The police looked at each other significantly.

“My wife! Alice! Where are they? What has happened—Someone believe me! I swear—”

Unbelieving eyes staring down at him! Hand reaching to hold him! Raw electric light battering into his eyes! And at the back of his mind—the lovely face of Alicia and the pink, chubby hand of little Alice upraised to wave—

Something snapped in his head.

An ambulance took him away. But in it was one more interne than the usual pair, and the three of them were extra strong. And they took him, not to a regular hospital, but to a sanitarium—

“Nurse—”

The voice was hoarse, weak. Benson hardly realized it was his own. A girl in white turned from the window of the white-walled room. Benson saw that the window was barred.

“Yes?”

“What time is it?”

“Four thirty in the afternoon,” said the nurse, with a professional smile. Benson noted, though, that in her eyes was a look far, indeed, from smiling.

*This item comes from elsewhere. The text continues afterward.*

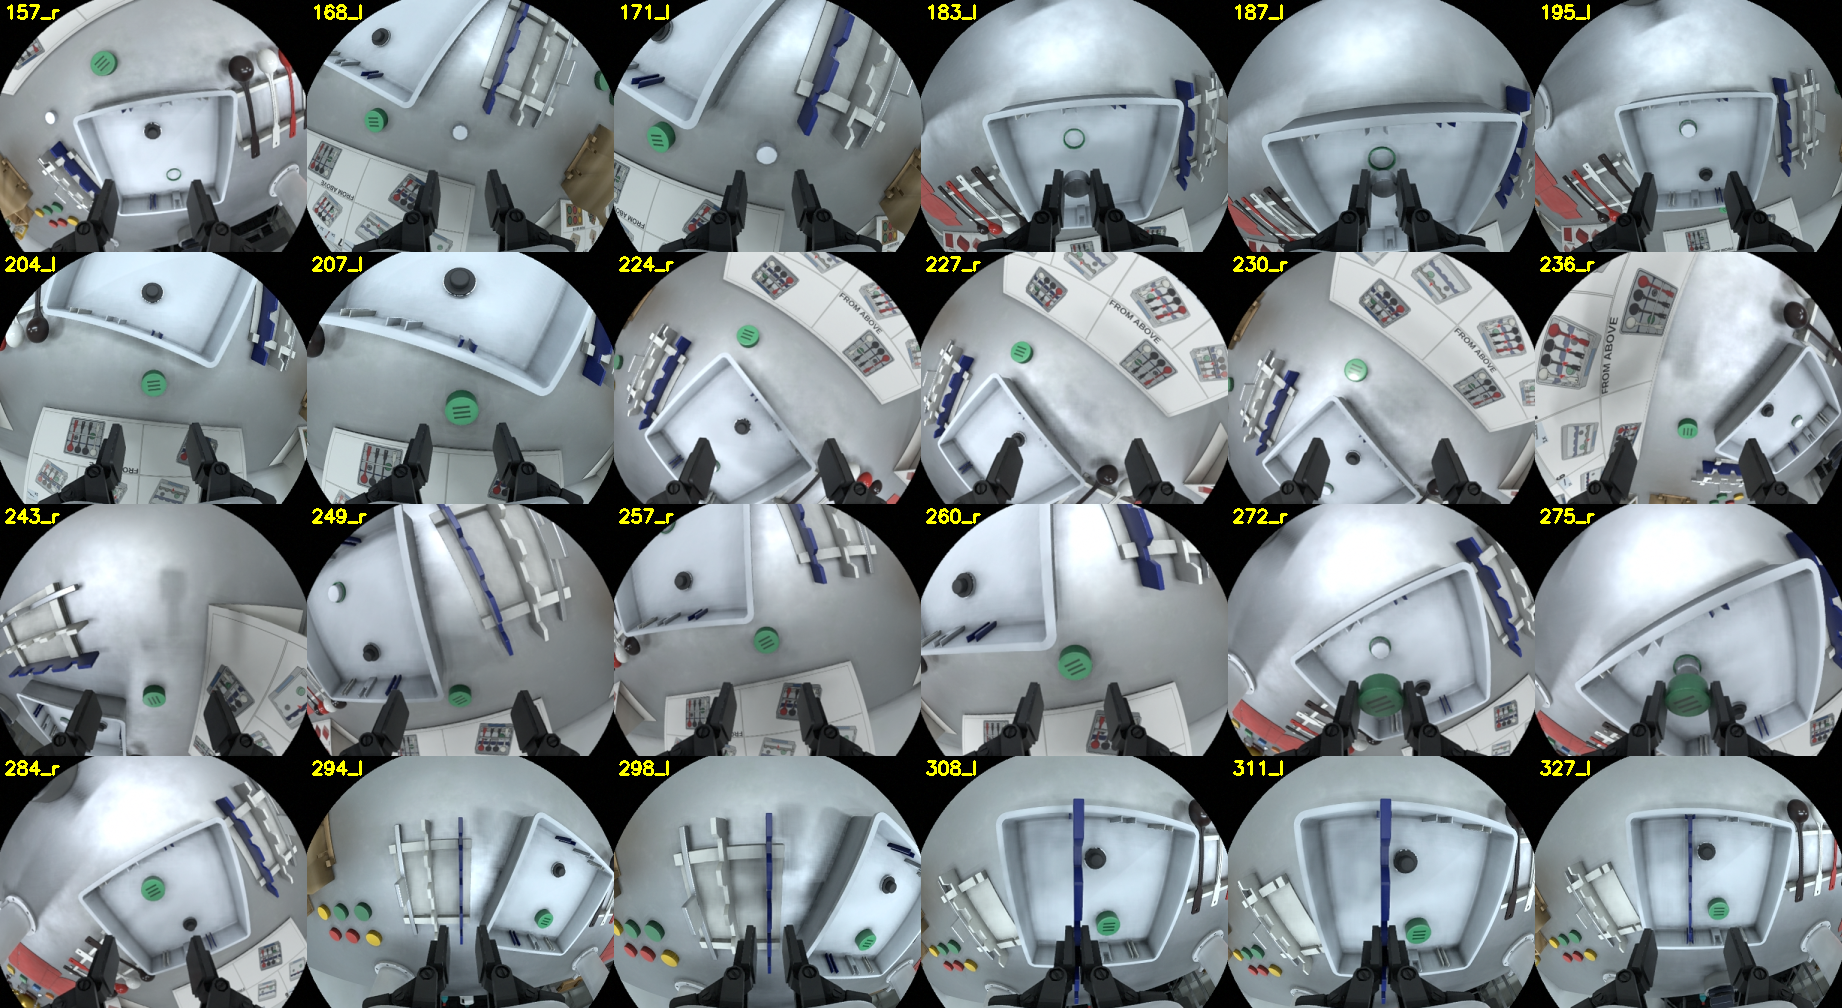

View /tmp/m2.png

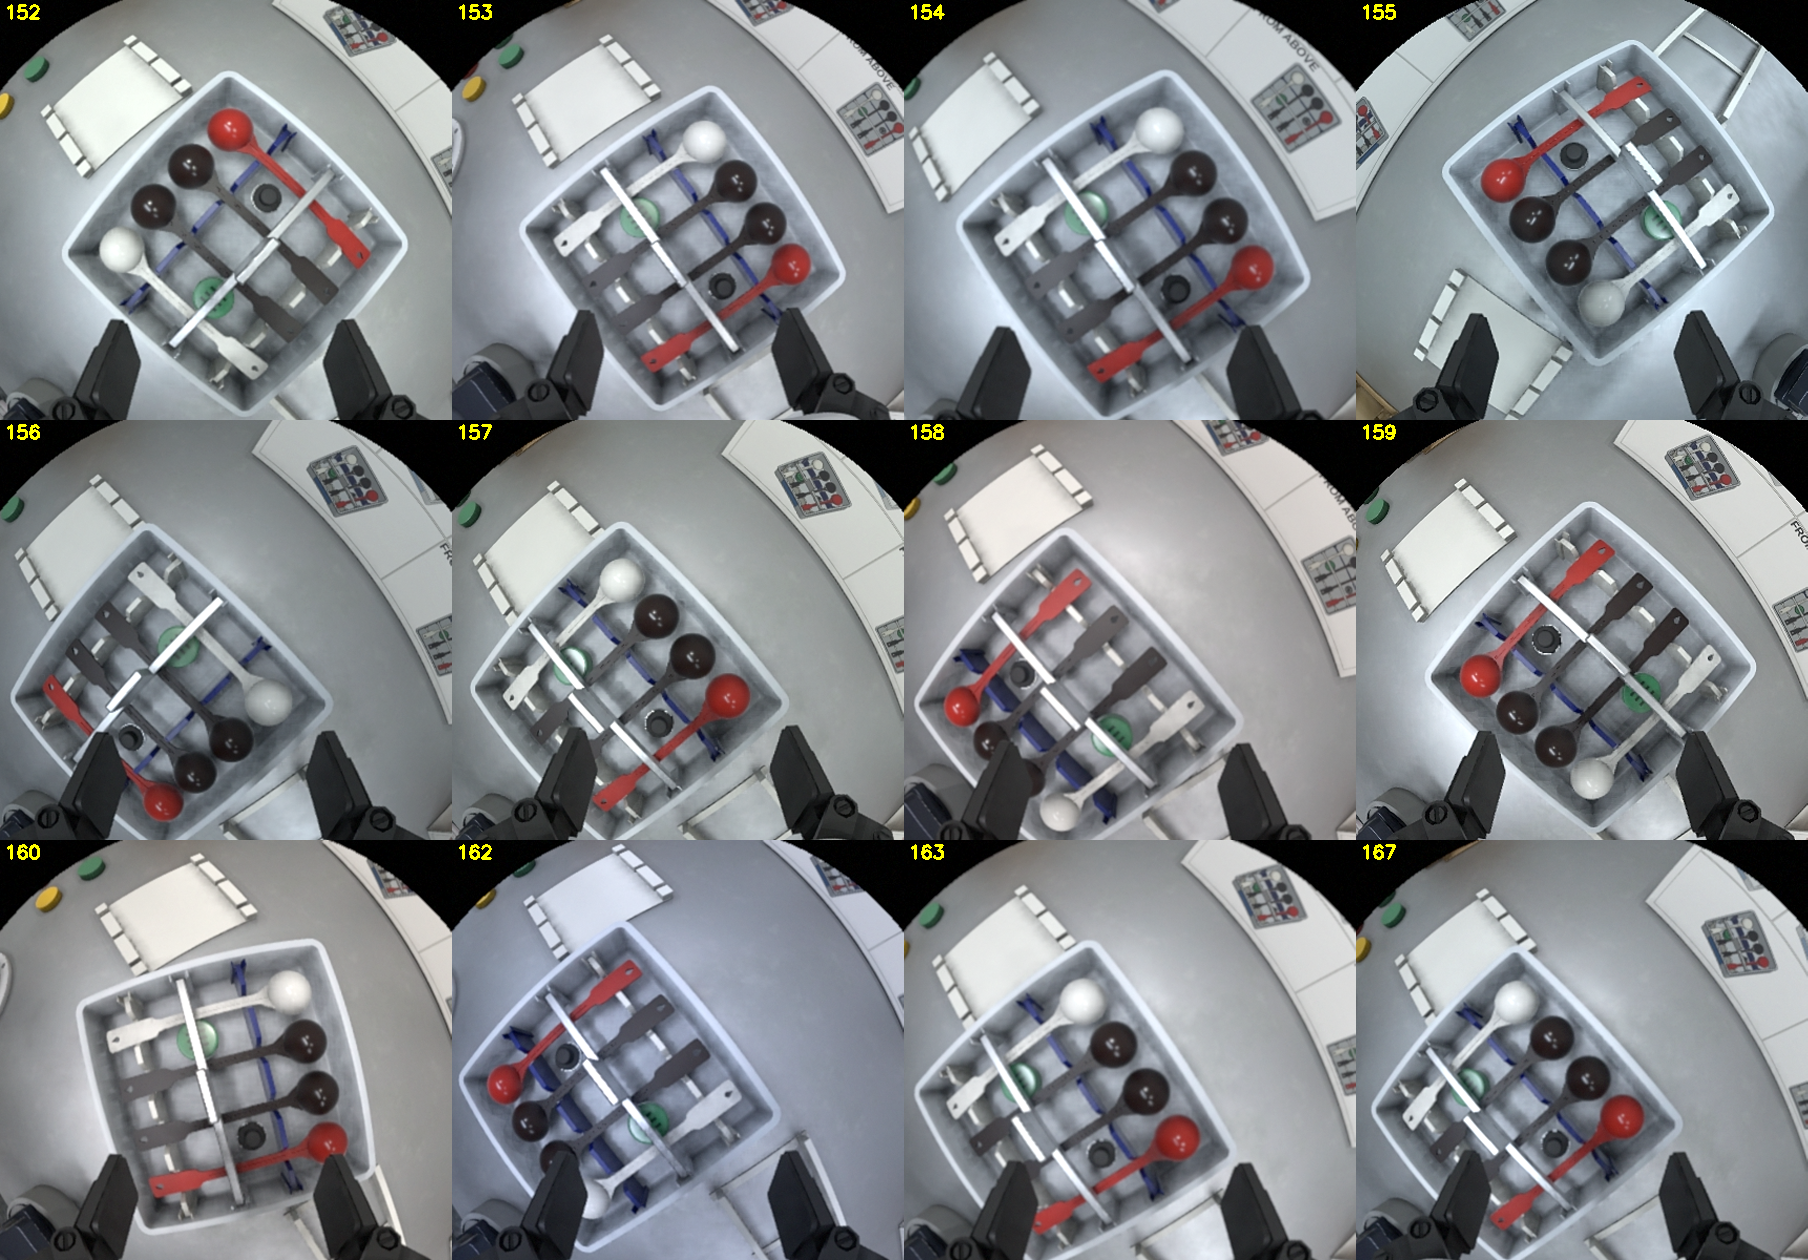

“Half past four! Then I’ve been out for eighteen or twenty hours!”

“You’ve been out for three weeks,” corrected the nurse. “You’ve had brain fever.”

“Three weeks—”

Benson struggled upright in the bed. “I’ve got to get out of here! I’ve got to look for—”

The nurse pushed him firmly back. And finally he let her. He was too weak to do much, and knew it. He was silent for a moment, watching her.

“Why do you look at me like that?” he said. There was in his tired brain a sort of merciful numbness for the moment. It made dreamy and impossible the tragedy that had sent him here. Wife and child vanished apparently into thin air? Nonsense! They’d come in the door at any moment.

“Why do I look at you like that?” repeated the nurse. She hesitated, then shrugged. “You’ll have to know eventually. You might as well know now. You’ve changed, since they carried you in here.”

She handed him a mirror. Benson looked into it—and saw somebody else, not himself.

This somebody else had snow-white hair instead of coal-black hair. This somebody had a face as white as linen, instead of a face bronzed by sun and tinted by flowing vitality. This somebody’s face, moreover, was as absolutely expressionlesss as a wax mask.

There was something terrible about the expressionlessness. It wasn’t normal. It was that of something dead, not that of something living and merely in repose. It frightened you, that completely moveless face.

Benson, with a suffocating feeling rising within him, tried to smile. He couldn’t.

Lips, eyebrows all the flesh of his face remained entirely still.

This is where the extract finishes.